The overall semiconductor market’s growth is a function of commodity growth: The memory business, largely DRAM and NAND flash, is the largest commodity in the semiconductor business, accounting for about 30% of revenues, depending on the year. This means that swings in these markets have a profound effect on the total semiconductor market. The chart in Figure 3 shows the relationship of semiconductor revenue growth to memory revenue growth. The black orb emphasizes the relationship between the two. This means that anyone who can accurately predict the memory market can simply use a ratio to produce an accurate semiconductor forecast.
That’s all there is to it.
So, what’s making the current market difficult to predict?

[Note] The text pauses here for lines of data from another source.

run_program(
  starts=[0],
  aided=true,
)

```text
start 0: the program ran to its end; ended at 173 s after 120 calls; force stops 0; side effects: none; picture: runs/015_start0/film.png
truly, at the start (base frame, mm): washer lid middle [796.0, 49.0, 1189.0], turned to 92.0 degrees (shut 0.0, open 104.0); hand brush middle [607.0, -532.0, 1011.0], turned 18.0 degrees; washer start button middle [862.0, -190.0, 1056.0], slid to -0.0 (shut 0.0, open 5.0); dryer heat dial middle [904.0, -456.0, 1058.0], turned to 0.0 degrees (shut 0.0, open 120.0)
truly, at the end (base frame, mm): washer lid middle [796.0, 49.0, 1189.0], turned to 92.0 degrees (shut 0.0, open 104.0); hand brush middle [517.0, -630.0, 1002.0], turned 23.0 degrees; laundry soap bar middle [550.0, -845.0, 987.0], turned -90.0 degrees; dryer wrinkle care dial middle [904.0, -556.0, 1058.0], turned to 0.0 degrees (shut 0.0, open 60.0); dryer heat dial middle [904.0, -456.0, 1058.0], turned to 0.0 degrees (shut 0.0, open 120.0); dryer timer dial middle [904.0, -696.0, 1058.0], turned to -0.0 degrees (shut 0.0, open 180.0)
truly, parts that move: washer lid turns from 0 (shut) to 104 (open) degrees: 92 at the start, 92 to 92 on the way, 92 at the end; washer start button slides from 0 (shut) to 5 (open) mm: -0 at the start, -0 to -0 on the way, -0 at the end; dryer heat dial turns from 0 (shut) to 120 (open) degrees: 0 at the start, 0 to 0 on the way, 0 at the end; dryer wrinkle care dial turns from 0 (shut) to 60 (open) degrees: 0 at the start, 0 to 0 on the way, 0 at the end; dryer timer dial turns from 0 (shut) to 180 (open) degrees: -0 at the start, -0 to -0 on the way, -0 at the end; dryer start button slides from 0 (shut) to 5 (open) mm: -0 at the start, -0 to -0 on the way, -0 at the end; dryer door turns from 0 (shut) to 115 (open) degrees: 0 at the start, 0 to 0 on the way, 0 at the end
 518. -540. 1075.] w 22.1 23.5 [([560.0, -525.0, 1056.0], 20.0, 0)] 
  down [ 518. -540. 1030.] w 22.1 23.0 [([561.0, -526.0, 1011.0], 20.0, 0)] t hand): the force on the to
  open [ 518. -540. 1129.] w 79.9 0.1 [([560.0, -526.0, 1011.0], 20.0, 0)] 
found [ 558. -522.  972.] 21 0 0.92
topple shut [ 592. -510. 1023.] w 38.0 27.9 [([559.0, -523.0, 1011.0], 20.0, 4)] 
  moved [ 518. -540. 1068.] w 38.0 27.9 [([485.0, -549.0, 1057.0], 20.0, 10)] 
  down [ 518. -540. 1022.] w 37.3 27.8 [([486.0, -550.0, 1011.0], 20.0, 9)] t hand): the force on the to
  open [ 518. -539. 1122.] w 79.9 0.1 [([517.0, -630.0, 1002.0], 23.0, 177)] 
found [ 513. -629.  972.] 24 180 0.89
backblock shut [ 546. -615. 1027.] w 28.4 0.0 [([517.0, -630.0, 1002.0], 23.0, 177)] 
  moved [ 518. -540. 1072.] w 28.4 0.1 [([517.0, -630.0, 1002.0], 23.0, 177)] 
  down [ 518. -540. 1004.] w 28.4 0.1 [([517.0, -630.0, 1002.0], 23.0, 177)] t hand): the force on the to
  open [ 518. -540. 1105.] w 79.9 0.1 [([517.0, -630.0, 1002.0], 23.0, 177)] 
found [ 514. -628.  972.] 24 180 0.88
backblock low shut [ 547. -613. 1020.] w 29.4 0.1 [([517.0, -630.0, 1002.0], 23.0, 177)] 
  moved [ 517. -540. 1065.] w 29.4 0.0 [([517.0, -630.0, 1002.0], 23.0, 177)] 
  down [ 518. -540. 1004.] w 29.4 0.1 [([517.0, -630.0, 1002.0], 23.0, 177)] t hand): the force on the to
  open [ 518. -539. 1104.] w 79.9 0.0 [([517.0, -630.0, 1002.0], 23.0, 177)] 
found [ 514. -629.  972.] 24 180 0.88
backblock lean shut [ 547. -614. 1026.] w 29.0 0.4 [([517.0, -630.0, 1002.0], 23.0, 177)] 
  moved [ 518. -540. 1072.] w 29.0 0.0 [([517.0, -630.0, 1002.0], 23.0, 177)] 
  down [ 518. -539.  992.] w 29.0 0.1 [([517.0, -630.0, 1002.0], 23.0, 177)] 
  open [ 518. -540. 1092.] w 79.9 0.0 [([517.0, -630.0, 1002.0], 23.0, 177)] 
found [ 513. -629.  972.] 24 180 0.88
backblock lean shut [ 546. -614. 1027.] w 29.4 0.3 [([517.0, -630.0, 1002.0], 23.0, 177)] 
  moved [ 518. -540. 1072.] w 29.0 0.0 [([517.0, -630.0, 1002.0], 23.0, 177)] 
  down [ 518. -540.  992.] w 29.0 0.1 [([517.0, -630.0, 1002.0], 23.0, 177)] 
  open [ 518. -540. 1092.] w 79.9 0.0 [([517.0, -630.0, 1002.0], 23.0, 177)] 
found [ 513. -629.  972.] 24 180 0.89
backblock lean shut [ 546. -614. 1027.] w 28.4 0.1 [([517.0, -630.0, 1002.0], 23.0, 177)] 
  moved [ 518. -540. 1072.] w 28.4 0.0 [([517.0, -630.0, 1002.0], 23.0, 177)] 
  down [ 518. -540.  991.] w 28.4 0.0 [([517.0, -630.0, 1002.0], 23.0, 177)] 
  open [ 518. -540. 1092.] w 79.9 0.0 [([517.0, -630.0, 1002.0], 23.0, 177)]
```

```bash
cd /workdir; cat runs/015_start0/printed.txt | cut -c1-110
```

- Demand is behaving abnormally: At the onset of the pandemic, cell phone and automobile sales simply stopped. In late 2020, cell phone sales rebounded, and in summer 2021, automotive sales recovered. Meanwhile, the work/study/learn/play-from-home phenomenon drove a massive build-out of internet data centers as well as boosted laptop PC sales while dramatically reducing desktop PC sales. In all of this chaos, chip demand has been much greater than the producers expected. This has not only caused a dire shortage of older technologies, but also made both 2020 and 2021 banner years for memory, processor, and other chip makers by driving mild shortages in those markets. It has hampered our ability to predict the timing of shortages and oversupplies.
- Prices have increased during shortages: Although commodity prices rarely increase significantly during a shortage, as we saw in Figure 2, they have recently undergone important upturns in 2018 and in 2021. Since prices aren’t behaving the way they typically do in a shortage, they render it challenging to accurately predict revenues.
- We are in a pandemic, yet the global economy is faring well: While Objective Analysis, along with other semiconductor market forecasters, doesn’t try to forecast the global economy, a collapse like the one in 2008 can create massive changes to our forecast. We’re concerned that the current stimulus packages and lower tax revenues caused by COVID-19 are creating government debt that will be extremely challenging to overcome. Part of that is already causing inflation concerns, and we mustn’t be surprised if there’s a dramatic economic correction sometime soon. In the near term, though, it appears that stimulus payments, at least in the U.S., are being spent largely on discretionary items, and this is part of the reason for today’s demand surge.
With all of this background, how does Objective Analysis see the market developing in 2022?
As mentioned at the beginning of this article, we’re predicting another 6% growth on top of an amazingly strong 2021, a year in which growth is now poised to reach 26%. This will take 2021 world semiconductor revenues over $550 billion, and 2022 revenues to $590 billion. This is based on our analysis of capital spending vs. the requirements to supply a market in its current state with its current level of demand.
Looking at the worst case, should the global economy fail early in 2022, and should demand dry up as a result, how badly could the market do? Given the current profitability levels of DRAM and NAND flash, memory market revenues could drop by 35%, taking the total semiconductor market down by the high teens.
Could there be further upside from the 6% that our model predicts? It’s certainly possible, but it would be driven by phenomena that are incredibly rare in this market, so we don’t account for them. This includes significant price increases that, as mentioned earlier, are extremely unusual occurrences.
Our recommendation for corporate management is to plan for our 6% market, but to organize to be able to quickly respond to market changes. That’s because there’s a higher likelihood than normal such changes will occur in the near future.